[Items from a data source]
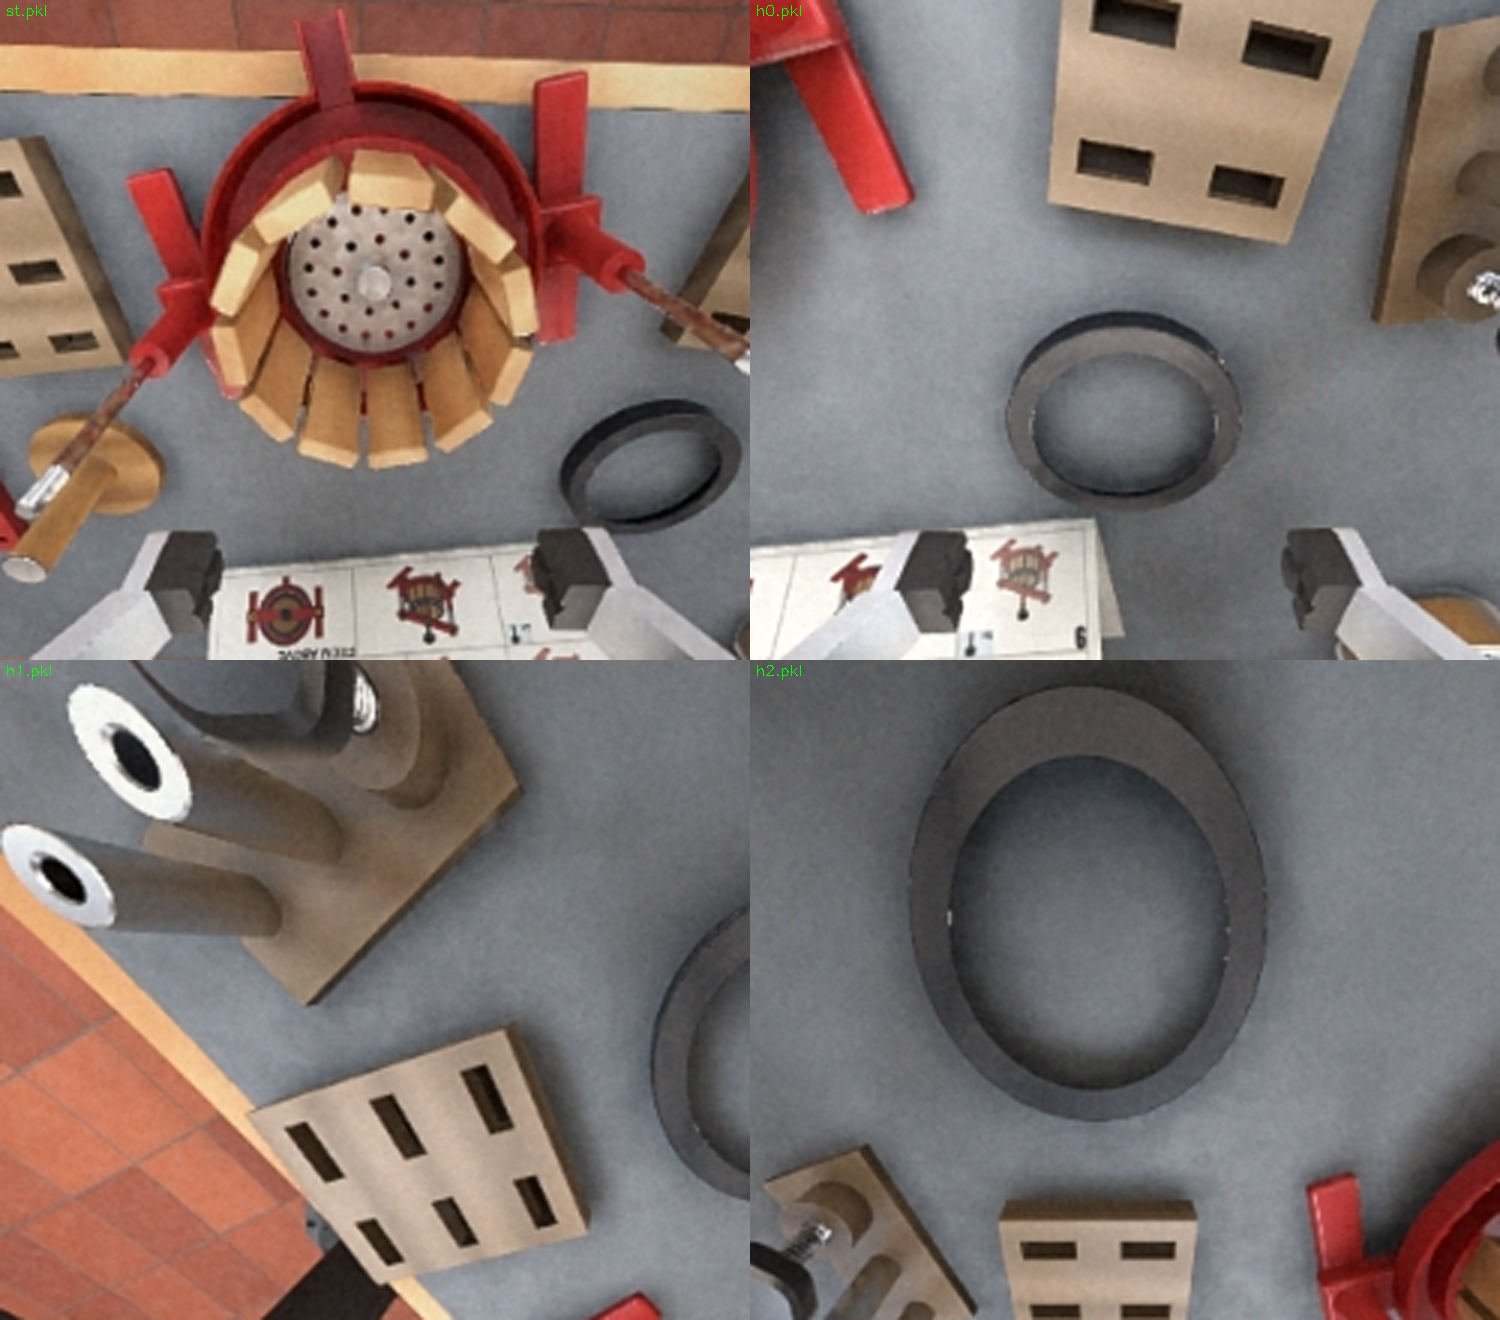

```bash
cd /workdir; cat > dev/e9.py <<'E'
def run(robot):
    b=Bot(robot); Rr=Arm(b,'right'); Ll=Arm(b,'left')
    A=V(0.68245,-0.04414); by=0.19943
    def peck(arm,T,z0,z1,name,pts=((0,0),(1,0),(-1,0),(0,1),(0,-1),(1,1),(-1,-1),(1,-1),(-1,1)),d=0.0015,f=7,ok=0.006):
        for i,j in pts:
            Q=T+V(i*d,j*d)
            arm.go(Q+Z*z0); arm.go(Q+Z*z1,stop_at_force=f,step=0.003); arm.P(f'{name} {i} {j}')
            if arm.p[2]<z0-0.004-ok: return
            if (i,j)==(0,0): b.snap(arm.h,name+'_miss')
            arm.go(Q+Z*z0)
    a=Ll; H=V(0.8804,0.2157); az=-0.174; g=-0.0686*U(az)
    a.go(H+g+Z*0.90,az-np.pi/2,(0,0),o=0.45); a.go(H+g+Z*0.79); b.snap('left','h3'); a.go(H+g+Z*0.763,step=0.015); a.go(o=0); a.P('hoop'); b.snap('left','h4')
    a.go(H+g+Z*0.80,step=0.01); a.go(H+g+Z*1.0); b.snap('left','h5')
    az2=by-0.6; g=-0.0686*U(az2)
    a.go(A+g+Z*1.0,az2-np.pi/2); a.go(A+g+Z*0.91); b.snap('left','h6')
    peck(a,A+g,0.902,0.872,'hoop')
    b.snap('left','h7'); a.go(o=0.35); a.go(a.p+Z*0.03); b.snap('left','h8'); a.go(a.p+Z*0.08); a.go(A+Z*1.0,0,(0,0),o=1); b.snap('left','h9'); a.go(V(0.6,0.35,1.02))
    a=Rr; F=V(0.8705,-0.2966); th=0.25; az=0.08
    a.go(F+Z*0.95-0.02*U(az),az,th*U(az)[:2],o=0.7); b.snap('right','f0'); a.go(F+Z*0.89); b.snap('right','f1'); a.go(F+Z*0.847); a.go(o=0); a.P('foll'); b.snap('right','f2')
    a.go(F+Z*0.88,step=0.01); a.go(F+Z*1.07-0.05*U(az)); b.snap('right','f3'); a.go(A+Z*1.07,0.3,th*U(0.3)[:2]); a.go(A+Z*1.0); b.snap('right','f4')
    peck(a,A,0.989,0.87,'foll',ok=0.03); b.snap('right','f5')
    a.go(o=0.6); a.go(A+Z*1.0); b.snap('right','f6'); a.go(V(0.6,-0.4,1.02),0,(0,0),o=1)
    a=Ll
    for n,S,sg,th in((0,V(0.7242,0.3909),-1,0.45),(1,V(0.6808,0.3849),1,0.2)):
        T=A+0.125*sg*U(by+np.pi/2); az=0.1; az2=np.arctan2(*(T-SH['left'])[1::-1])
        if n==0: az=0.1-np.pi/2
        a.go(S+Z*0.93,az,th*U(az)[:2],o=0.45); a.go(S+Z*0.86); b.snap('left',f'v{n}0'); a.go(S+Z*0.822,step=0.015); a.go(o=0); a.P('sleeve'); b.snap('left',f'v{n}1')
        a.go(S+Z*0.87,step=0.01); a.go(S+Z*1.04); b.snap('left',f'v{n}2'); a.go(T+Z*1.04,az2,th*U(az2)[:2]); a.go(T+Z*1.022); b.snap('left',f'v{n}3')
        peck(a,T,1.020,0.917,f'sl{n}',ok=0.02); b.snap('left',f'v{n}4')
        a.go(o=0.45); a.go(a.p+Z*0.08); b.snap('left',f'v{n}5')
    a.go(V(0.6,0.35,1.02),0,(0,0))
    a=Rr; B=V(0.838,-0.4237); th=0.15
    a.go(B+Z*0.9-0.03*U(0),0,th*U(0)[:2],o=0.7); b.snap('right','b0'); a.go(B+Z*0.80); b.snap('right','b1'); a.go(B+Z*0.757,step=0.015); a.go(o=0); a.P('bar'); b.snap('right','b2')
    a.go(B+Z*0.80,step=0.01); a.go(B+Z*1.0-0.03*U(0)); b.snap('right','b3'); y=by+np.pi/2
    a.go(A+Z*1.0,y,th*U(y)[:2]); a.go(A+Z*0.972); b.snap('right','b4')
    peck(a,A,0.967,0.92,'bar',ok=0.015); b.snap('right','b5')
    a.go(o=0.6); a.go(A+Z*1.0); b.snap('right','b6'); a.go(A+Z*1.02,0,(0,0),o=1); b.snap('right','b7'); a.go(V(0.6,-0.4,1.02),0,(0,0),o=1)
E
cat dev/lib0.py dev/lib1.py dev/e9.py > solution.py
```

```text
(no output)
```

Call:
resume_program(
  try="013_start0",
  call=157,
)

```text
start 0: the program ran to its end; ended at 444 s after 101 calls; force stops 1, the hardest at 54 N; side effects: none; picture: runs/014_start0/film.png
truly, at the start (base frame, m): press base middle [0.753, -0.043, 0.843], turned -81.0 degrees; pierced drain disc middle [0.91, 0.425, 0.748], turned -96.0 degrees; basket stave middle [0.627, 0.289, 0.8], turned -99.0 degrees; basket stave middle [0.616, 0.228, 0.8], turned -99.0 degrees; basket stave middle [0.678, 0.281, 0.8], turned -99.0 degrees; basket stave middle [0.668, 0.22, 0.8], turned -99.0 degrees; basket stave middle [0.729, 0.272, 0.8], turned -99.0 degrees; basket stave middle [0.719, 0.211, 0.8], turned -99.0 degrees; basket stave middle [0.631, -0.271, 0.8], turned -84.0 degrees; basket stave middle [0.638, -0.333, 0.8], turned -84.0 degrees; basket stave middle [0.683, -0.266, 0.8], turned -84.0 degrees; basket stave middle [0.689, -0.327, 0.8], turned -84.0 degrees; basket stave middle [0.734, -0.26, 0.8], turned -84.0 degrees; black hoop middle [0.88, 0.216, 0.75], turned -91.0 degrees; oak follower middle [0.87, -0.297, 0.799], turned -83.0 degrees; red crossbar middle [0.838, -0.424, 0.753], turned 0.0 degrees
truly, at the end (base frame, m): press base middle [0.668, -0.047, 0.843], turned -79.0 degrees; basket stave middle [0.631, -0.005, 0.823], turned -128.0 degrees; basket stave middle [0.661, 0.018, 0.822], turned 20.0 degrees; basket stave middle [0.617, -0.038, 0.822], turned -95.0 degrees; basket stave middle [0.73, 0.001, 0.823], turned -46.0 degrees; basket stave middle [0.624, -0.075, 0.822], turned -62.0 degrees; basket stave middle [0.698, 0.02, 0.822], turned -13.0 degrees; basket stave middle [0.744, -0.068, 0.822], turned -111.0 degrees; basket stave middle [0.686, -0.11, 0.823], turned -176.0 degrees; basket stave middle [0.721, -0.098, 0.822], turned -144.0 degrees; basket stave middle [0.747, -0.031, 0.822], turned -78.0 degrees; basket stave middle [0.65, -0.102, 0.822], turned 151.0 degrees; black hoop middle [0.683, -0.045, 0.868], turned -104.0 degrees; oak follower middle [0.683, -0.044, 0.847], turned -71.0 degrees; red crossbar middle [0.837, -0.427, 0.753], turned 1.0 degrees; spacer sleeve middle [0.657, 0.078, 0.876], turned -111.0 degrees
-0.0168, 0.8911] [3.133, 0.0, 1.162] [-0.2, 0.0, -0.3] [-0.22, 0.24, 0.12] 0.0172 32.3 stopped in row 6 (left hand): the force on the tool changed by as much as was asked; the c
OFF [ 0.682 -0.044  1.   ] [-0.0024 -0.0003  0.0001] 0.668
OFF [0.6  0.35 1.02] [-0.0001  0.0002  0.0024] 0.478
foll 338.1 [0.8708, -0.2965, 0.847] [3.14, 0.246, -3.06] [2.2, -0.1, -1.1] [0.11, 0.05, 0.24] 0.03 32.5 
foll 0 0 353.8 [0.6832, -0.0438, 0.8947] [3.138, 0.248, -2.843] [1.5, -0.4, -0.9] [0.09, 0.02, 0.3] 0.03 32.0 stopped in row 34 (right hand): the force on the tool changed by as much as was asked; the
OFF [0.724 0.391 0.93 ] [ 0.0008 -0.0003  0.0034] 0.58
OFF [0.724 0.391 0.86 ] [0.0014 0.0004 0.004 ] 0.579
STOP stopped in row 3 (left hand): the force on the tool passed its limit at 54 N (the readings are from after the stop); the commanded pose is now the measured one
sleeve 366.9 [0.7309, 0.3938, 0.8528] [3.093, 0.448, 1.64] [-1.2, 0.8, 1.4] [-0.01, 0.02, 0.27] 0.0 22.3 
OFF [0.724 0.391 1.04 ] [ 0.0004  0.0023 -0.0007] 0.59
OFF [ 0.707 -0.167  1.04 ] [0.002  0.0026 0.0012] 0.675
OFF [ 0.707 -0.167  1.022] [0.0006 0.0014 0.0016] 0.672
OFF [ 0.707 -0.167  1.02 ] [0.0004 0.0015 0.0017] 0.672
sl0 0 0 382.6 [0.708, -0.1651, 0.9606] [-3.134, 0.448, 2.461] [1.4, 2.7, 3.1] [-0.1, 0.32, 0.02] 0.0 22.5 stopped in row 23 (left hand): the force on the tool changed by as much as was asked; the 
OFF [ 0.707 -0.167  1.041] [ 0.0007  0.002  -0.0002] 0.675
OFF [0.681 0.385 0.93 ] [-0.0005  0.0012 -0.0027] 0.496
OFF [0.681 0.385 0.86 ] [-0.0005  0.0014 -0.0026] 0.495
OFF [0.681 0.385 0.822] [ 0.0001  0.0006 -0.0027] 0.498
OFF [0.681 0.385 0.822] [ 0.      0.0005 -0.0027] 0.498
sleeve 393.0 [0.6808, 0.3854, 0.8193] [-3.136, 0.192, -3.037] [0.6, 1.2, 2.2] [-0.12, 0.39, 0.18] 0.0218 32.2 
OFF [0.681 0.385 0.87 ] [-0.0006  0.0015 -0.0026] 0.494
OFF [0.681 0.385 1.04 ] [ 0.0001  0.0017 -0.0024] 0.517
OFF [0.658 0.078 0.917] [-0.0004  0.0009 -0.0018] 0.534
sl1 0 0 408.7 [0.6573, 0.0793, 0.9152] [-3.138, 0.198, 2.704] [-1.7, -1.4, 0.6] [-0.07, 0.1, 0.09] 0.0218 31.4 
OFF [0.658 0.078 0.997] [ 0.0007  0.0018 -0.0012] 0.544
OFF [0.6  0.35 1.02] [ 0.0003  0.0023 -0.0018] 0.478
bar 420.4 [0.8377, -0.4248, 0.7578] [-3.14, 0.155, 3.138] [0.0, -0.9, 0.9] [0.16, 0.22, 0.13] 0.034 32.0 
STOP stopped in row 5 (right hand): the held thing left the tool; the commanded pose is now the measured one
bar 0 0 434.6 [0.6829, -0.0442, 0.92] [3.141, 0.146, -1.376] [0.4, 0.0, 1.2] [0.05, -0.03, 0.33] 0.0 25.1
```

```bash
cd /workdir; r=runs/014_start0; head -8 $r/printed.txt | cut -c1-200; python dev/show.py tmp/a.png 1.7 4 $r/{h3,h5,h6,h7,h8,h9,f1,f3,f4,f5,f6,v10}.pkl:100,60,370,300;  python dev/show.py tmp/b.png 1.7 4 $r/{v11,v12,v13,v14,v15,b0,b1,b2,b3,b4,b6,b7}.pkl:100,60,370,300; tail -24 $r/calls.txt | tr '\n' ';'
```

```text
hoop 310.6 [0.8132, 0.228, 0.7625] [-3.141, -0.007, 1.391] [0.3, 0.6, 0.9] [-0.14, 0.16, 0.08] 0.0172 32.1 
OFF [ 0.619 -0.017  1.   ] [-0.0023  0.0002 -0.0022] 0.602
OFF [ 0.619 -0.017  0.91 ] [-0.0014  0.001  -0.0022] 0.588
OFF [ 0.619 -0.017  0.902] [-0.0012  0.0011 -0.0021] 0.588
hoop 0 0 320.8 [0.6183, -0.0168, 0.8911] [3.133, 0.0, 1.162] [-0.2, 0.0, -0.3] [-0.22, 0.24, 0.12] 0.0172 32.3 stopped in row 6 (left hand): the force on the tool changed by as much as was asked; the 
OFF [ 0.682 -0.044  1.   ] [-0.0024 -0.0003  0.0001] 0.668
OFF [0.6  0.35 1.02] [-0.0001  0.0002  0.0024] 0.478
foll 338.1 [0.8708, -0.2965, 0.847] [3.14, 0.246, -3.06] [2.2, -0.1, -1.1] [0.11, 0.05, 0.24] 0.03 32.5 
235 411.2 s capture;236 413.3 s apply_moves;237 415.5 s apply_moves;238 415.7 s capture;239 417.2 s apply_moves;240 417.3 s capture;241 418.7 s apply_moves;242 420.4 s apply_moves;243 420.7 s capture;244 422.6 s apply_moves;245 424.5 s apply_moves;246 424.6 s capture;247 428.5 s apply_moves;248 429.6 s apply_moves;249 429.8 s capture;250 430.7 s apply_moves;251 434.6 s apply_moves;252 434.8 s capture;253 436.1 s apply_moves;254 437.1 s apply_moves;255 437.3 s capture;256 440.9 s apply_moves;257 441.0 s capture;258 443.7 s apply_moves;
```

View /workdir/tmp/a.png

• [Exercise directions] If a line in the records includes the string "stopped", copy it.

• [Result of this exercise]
-0.0168, 0.8911] [3.133, 0.0, 1.162] [-0.2, 0.0, -0.3] [-0.22, 0.24, 0.12] 0.0172 32.3 stopped in row 6 (left hand): the force on the tool changed by as much as was asked; the c
foll 0 0 353.8 [0.6832, -0.0438, 0.8947] [3.138, 0.248, -2.843] [1.5, -0.4, -0.9] [0.09, 0.02, 0.3] 0.03 32.0 stopped in row 34 (right hand): the force on the tool changed by as much as was asked; the
STOP stopped in row 3 (left hand): the force on the tool passed its limit at 54 N (the readings are from after the stop); the commanded pose is now the measured one
sl0 0 0 382.6 [0.708, -0.1651, 0.9606] [-3.134, 0.448, 2.461] [1.4, 2.7, 3.1] [-0.1, 0.32, 0.02] 0.0 22.5 stopped in row 23 (left hand): the force on the tool changed by as much as was asked; the 
STOP stopped in row 5 (right hand): the held thing left the tool; the commanded pose is now the measured one
hoop 0 0 320.8 [0.6183, -0.0168, 0.8911] [3.133, 0.0, 1.162] [-0.2, 0.0, -0.3] [-0.22, 0.24, 0.12] 0.0172 32.3 stopped in row 6 (left hand): the force on the tool changed by as much as was asked; the 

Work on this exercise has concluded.